Source: TensorBoard Visualizing Embedding

Let's get started generating t-SNE visualization on tensorboard with our own data. Steps involved

Required Libraries: TensorFlow, Pandas, Numpy, sklearn (PCA, StandardScaler). You can also create an environment using the .yml file found here here. To run the .yml, run the following command conda env create -f filename.yml in terminal(mac) or conda prompt(windows)
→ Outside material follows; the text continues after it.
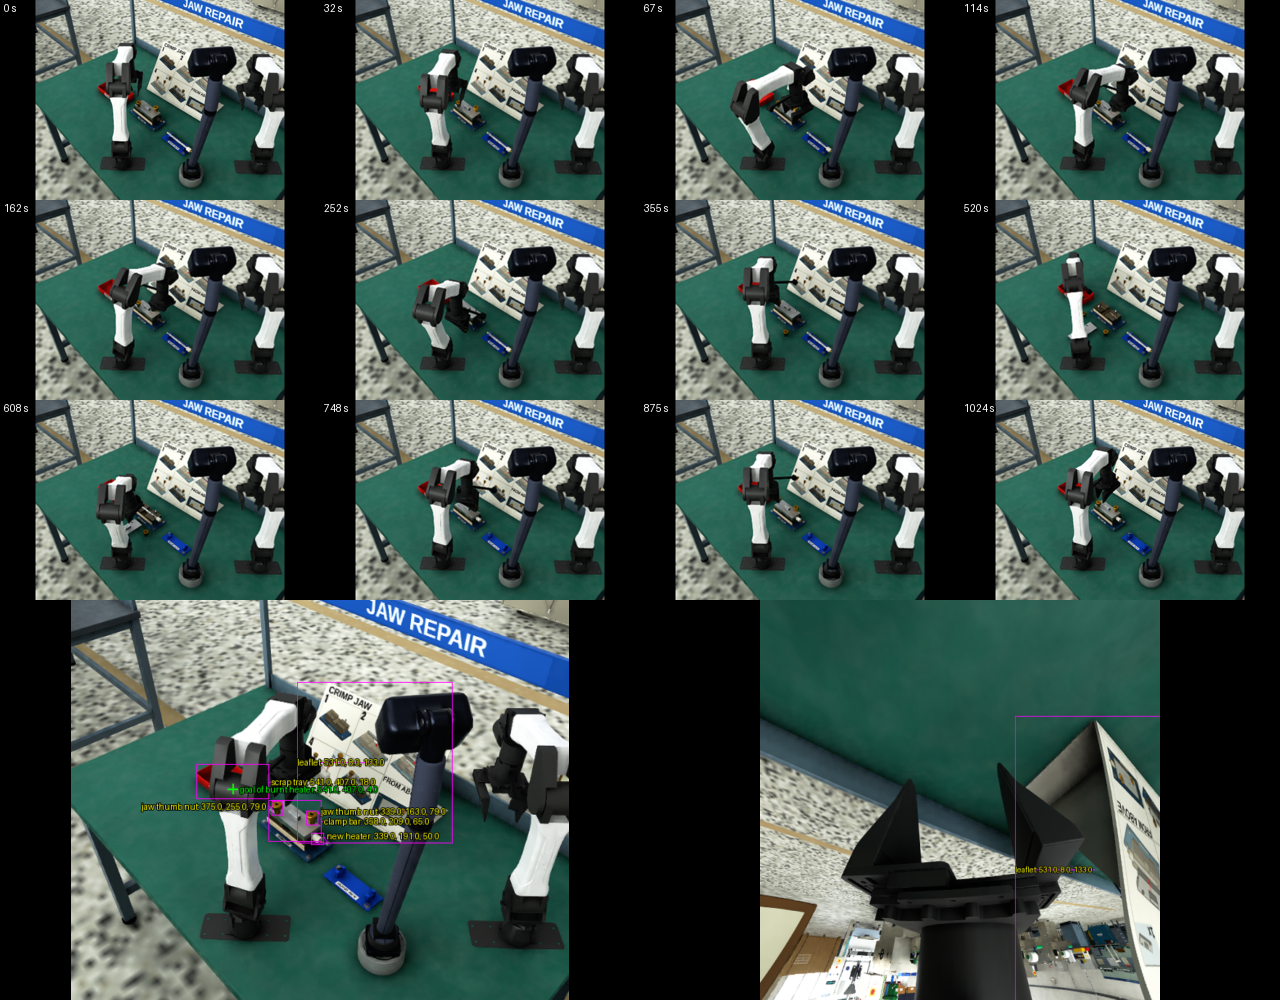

Before jumping into code to visualize higher dimensional data

1. Apply standard scaler and Create dummy variable for categorical data
2. For better results with t-SNE, apply dimensionality reduction to reduce your data set to 50 features or PCA components that explain at least 80% of the variance in your data
3. If your data is not labeled, predict clusters/labels using unsupervised learning methods. In fact, this visualization method helps immensely in understanding our clustering results.

Pythonic Way

Running the code below generates necessary files such as embeddings for data, metadata, checkpoints and TensorFlow variables that TensorBoard reads during startup

CODE

				## Importing required Libraries
			import os
			import tensorflow as tf
			from tensorflow.contrib.tensorboard.plugins import projector
			import numpy as np
			import pandas as pd
			from sklearn.preprocessing import StandardScaler
			from sklearn.decomposition import PCA
			
			## Get working directory
			PATH = os.getcwd()
			
			## Path to save the embedding and checkpoints generated
			LOG_DIR = PATH + '/project-tensorboard/log-1/'
			
			## Load data
			df = pd.read_csv("scaled_data.csv",index_col =0)
			
			## Load the metadata file. Metadata consists your labels. This is optional. Metadata helps us visualize(color) different clusters that form t-SNE
			metadata = os.path.join(LOG_DIR, 'df_labels.tsv')
			
			# Generating PCA and 
			pca = PCA(n_components=50,
			         random_state = 123,
			         svd_solver = 'auto'
			         )
			df_pca = pd.DataFrame(pca.fit_transform(df))
			df_pca = df_pca.values
			
			## TensorFlow Variable from data
			tf_data = tf.Variable(df_pca)
			
			## Running TensorFlow Session
			with tf.Session() as sess:
			    saver = tf.train.Saver([tf_data])
			    sess.run(tf_data.initializer)
			    saver.save(sess, os.path.join(LOG_DIR, 'tf_data.ckpt'))
			    config = projector.ProjectorConfig()
			    
			# One can add multiple embeddings.
			    embedding = config.embeddings.add()
			    embedding.tensor_name = tf_data.name
			    # Link this tensor to its metadata(Labels) file
			    embedding.metadata_path = metadata
			    # Saves a config file that TensorBoard will read during startup.
			    projector.visualize_embeddings(tf.summary.FileWriter(LOG_DIR), config)
			

Now, open terminal and run the following command

				tensorboard --logdir= "where the log files are stored"(without quotes) --port=6006

Result

Let's summarize few of our observations from the plot. In the above visualization, different colors from metadata(label) that are predicted using unsupervised model in this case K-Means++. We see four clusters being formed. However, our unsupervised learning model was trained with 3 clusters. We also see blue and orange cluster seem to share observations while the rest are share few observations. This shows that a good parameter tuning and careful study of observations we can identify/predict clusters that are separted nicely from one another.

Another important feature is visualizing data points and their associated images. With minimal effort a subject matter expert can carefully study clusters and deduct insights on model performance. Thus, this helps us really on visual aid along side popular unsupervised performance metrics to improve our model.